Todos os dias o médico dizia que estava providenciando um lugar. Durante o tempo que a visitava parecia que também fazia alguns exames misteriosos. Espetava-lhe as partes dormentes das pernas, das mãos, dos braços, dos pés, das costas, do abdome e da cabeça. Muito embora ela experimentasse leve desconforto, mantinha-se resignada durante os exames. Guardava uma fé quase absurda de cura mais-dia menos-dia. Mas esperando naquele corredor ela também pressentia que não ia acontecer nada.

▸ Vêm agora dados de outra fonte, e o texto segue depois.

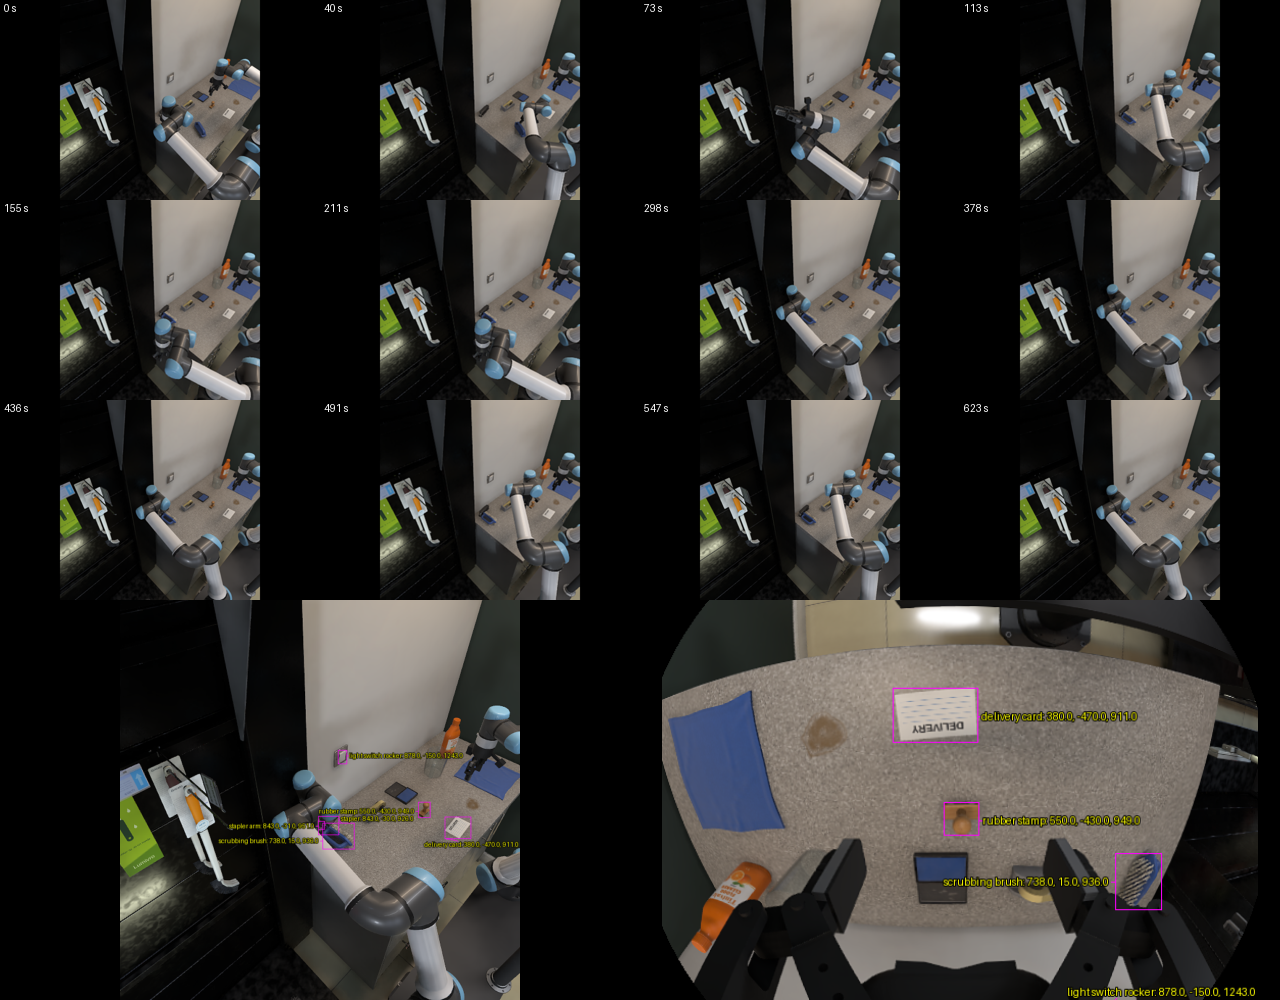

Daí que os pais decidiram levá-la para casa à revelia do médico. Tiveram um trabalho imenso para encaixá-la naquela cadeira da má sorte. Ajuntaram as coisas e já iam saindo quando o doutor chegou.
— Vamos levá-la para casa. Isto aqui é desumano — disse a mãe.
— Ela não pode interromper o tratamento.
— Tratamento? O senhor está de brincadeira.
— Ela tem de ficar no hospital. Esperem que irei providenciar um quarto. Além do quadro clínico tenho de resolver o enguiço administrativo. Odeio isso.
Saiu e não voltou, mas dois funcionários de roupões verdes, pantufas e toucas acomodaram-na num quarto com mais duas mulheres. Então os pais puderam dormir em casa naquela noite. Dia seguinte voltaram e não a encontraram. Havia duas camas vazias e uma doente que dormia profundo. Deram-lhe alguns safanões delicados para acordá-la, mas parece que ela queria ficar dormindo. Com os olhos fechados perguntou "o que é?"
— Onde estão as pacientes? — perguntou a mãe com angústia na voz.
— As duas foram levadas à noite, mas parece que uma não resistiu.
Disse isso e voltou a dormir no abismo. Pai e mãe entraram em aflição e desembestaram correria ao posto de enfermagem saber o certo. Escutava-se o desespero deles pelo corredor e muitas pessoas vinham ver. Nisso veio também o doutor Asteróide. Ambos voaram-lhe em cima para dele exigir explicações. Nem o deixavam falar, que, ainda assim, mantinha-se calmo.
—Vamos até o quarto — precisou decretar. O que aconteceu com ela e com mais alguns ainda não sabemos explicar. O certo é que isso está me trazendo algum desgosto e nociva fama porque está fora do padrão profissional. Só não abandono isso porque o meu sonho de ajudar os doentes é muito maior do que eu. Mas confesso que essa loucura está ganhando vida própria e ficando maior que tudo.
Encontraram a paciente que havia dado aquela notícia trágica dormindo como desfalecida. Para surpresa geral a jovem sumida saiu andando sozinha do banheiro enxugando os cabelos. Abraçou os pais e contou que estava curada. Que fora levada dali na madrugada para uma sala com pessoas que a esperavam. Que o doutor disse que iam fazer nela uma cirurgia, mas que durante o procedimento ninguém tocou nela. Que fora trazida de volta e dormira bem o resto da noite. Quando acordou quis levantar-se e tomar um banho.
— O resto vocês já sabem.
Os pais procuraram o médico que não estava mais ali. Foi encontrado combinando no telefone móvel outra cirurgia para aquela noite, pois somente a noite sabia guardar os segredos dos fenômenos de assimetria.